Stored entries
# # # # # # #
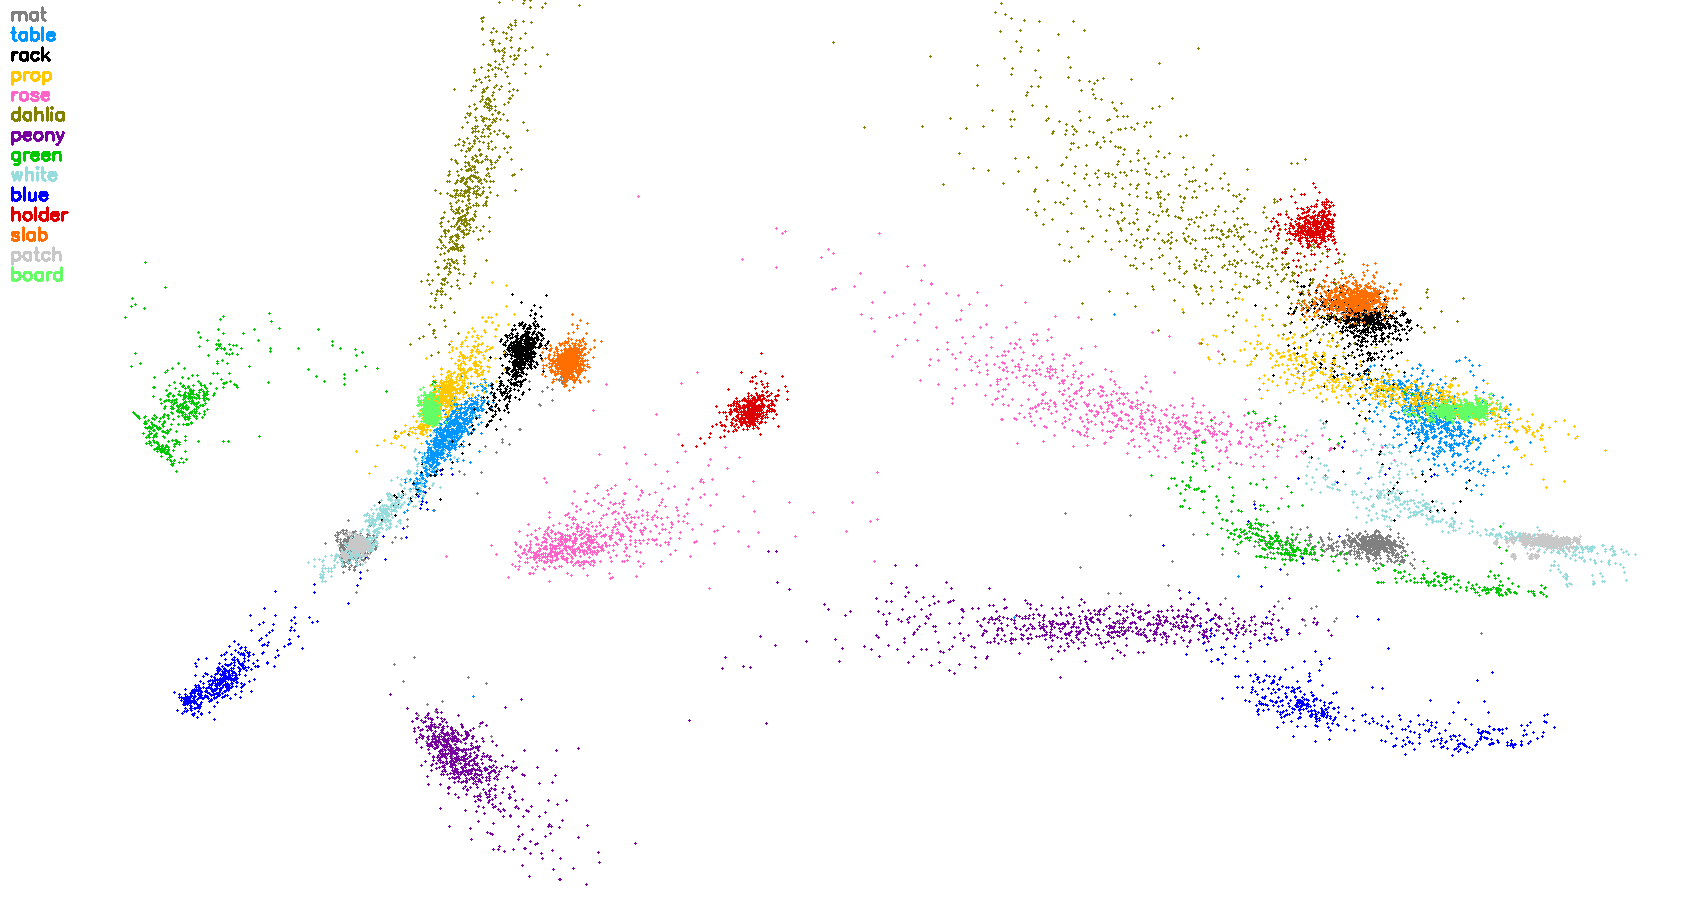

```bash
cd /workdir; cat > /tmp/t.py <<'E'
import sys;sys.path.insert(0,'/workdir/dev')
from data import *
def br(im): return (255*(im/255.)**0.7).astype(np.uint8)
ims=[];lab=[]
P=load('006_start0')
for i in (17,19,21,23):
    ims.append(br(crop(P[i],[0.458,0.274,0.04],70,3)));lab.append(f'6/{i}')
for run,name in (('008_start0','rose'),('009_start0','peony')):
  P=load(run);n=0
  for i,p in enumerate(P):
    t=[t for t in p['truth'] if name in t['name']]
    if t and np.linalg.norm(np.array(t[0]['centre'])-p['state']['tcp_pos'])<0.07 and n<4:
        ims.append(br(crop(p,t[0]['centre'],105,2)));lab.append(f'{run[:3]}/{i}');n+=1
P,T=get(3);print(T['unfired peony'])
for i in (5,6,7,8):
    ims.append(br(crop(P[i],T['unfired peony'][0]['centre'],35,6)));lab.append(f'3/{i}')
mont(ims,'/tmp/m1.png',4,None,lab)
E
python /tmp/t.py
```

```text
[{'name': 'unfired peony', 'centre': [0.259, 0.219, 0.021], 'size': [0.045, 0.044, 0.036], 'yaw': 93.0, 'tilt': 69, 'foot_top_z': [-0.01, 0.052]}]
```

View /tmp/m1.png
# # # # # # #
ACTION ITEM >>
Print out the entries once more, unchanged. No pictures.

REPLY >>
```bash
cd /workdir; cat > /tmp/t.py <<'E'
import sys;sys.path.insert(0,'/workdir/dev')
from data import *
def br(im): return (255*(im/255.)**0.7).astype(np.uint8)
ims=[];lab=[]
P=load('006_start0')
for i in (17,19,21,23):
    ims.append(br(crop(P[i],[0.458,0.274,0.04],70,3)));lab.append(f'6/{i}')
for run,name in (('008_start0','rose'),('009_start0','peony')):
  P=load(run);n=0
  for i,p in enumerate(P):
    t=[t for t in p['truth'] if name in t['name']]
    if t and np.linalg.norm(np.array(t[0]['centre'])-p['state']['tcp_pos'])<0.07 and n<4:
        ims.append(br(crop(p,t[0]['centre'],105,2)));lab.append(f'{run[:3]}/{i}');n+=1
P,T=get(3);print(T['unfired peony'])
for i in (5,6,7,8):
    ims.append(br(crop(P[i],T['unfired peony'][0]['centre'],35,6)));lab.append(f'3/{i}')
mont(ims,'/tmp/m1.png',4,None,lab)
E
python /tmp/t.py
```

```text
[{'name': 'unfired peony', 'centre': [0.259, 0.219, 0.021], 'size': [0.045, 0.044, 0.036], 'yaw': 93.0, 'tilt': 69, 'foot_top_z': [-0.01, 0.052]}]
```

View /tmp/m1.png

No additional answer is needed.